一方、プロダクトデザインの側面も持つ店頭ツールの場合、形状のイメージを製造部門に伝え、図面や展開データを設計してもらう必要があります。素材や色も、クリエイティブ部門と製造部門の双方で検討することになります。両部門のやりとりが非常に多く切り分けが難しいため、当社では店頭ツールの制作から製造までをディレクターが一元管理しています。
■Part 2. 店頭ツールの種類
店頭ツールにはさまざまな種類が存在します。「役割・機能」と「設置場所・形態」で分類すると、実際のツール展開をイメージしやすくなります。また、使用する素材や仕様・構造も決めやすくなります。
●「役割・機能」での分類
店頭ツールにはさまざまな種類が存在しますが、店頭販促における役割や機能で見ると、大きく6つに分類できます。
- ①告知POP…商品やキャンペーンに関する情報を伝達する。
- ②販売・陳列POP…商品を並べる什器の役割をしつつ、商品の訴求や世界観の表現を行う。
- ③演出POP…商品やブランドの世界観を演出する。あるいは商品を魅力的に装飾する。
- ④実証・体験体感POP…商品を実際に触ったり試したりできるようにする。
- ⑤アテンションPOP…陳列した商品のすぐそばで、購買の決め手となるポイントを強く簡潔に訴求する。
- ⑥大陳キットPOP…店舗の特設コーナーやエンドスペースなどで、一つの商品あるいは同一メーカーの商品群を大量に陳列する。
●「設置場所・形態」での分類
店頭ツールは「どこに設置されるか」も重要。店頭のスペースを有効活用するために、さまざまな形状が存在します。一般的には以下の6つに分類できます。
- ①シーリングPOP…天井や壁に吊り下げる。
- ②ハンガー・ウォールPOP…壁や窓、什器のサイドなどに吊り下げる。商品を陳列できるものもある。
- ③フロアPOP、フロア什器…特設コーナーやエンドスペースなどの床に直置きする。
- ④カウンターPOP…什器の最上段やカウンターに設置する。
- ⑤ショーカードPOP…陳列棚や他の店頭ツールに貼り付ける。
- ⑥店外サインPOP…店舗の入り口近くに設置する。
■Part 3. ツール展開の考え方
店頭ツールの展開方法にも、3つの基本的な考え方があります。これには、店頭ツールの種類と店内の設置位置・ゾーニングが深く関わります。
●考え方(1) 店内の「場所」に適したツールを選ぶ
売り場は「どの場所で何をどう売るか」がある程度決まっており、基本的には以下の2つに大別できます。
- ①定番売り場、定番棚…カテゴリーごとに商品が整然と並べられているスペース。設置できるツールは限られるため、小型で訴求力のあるものが中心。
- ②定番外売り場、アウト展開…定番以外の売り場。主に、以下の種類がある。
・店前/平台/特設コーナー…新商品プロモーションになどのために特設される売り場。大きなツールや、複数のツールを使用できる。
・エンド…売り場のカテゴリーの中でも、新商品や店舗イチオシ商品、季節商品などが置かれる売り場。強い訴求や演出がしやすいツールが適しているが、大きさの制約がある。
・レジ前…会計前の「ついで買い」を狙う商品を扱う売り場。コンパクトで邪魔にならないツールが適している。

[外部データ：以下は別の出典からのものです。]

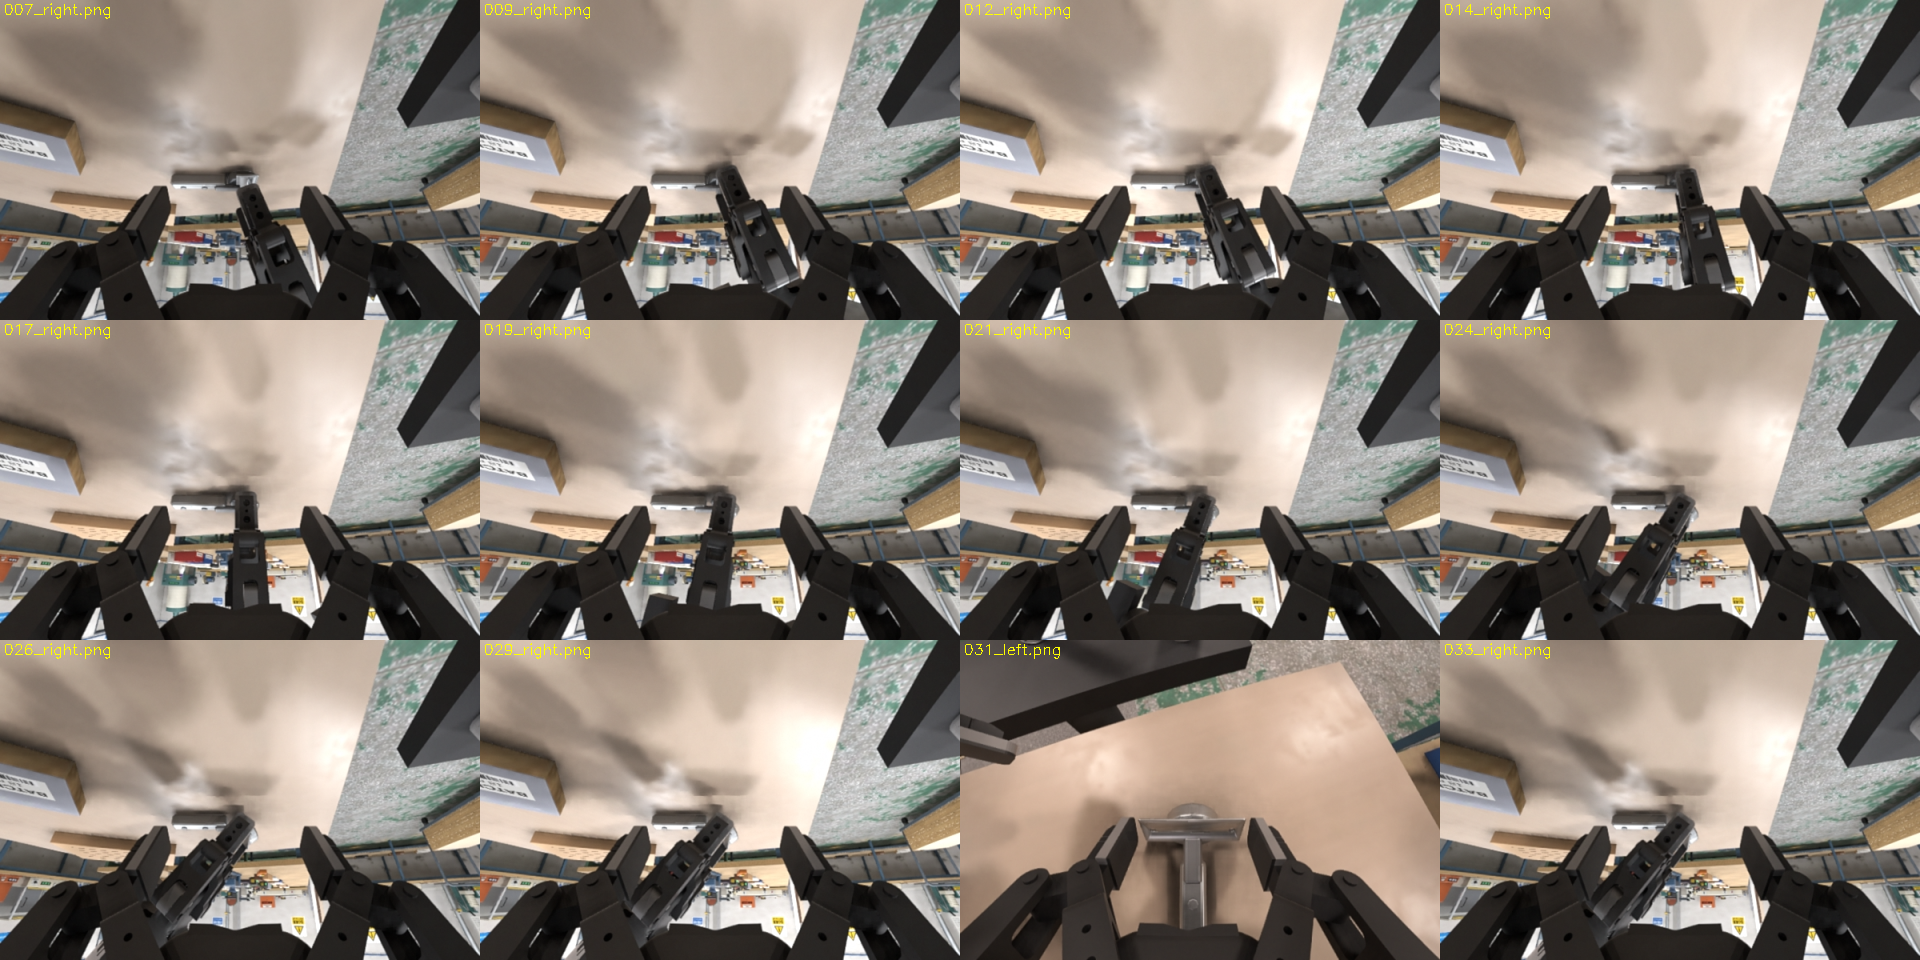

●考え方(2) 消費者・購入者の意識や行動に合ったツールを選ぶ
売り場の種類によって、消費者・購買者の行動や意識は大きく異なります。
- ①定番売り場、定番棚…買いたいものが決まっているため、消費者は店頭ツールを見ることなく、売り場へ直行する。
- ②定番外売り場、アウト展開…何を買うか決めていない人や、たまたま通りかかった人などが目にする。したがって、店頭ツールを活用して商品やブランドの存在を気付かせる必要がある。
●考え方(3) 「消費者の意識・行動」×「場所」で最適なツールを
図のように、消費者の意識・行動を基本としつつ売り場の特性を考慮した店頭ツールを計画すれば、高い効果を期待できます。
また、役割と位置が決まれば、訴求内容や演出・デザインを考案しやすくなります。
共同印刷株式会社
コミュニケーションデザインセンター SPメディア部 店頭メディア第二課
福澤 真治
1996年日本写真印刷株式会社(現NISSHA株式会社)に入社。商業印刷部門の営業として大手化粧品会社の店頭販促物を担当。その経験を生かして2009年に店頭販促の制作ディレクターとして企画制作部門へ異動する。2019年NISSHAグループから共同印刷への事業譲渡により、共同印刷グループへ移籍。現在も化粧品や医薬品、文具などの店頭販促のクリエイティブディレクションを行っている。
日本プロモーショナル・マーケティング協会ショー委員会委員。プロモーショナル・マーケター。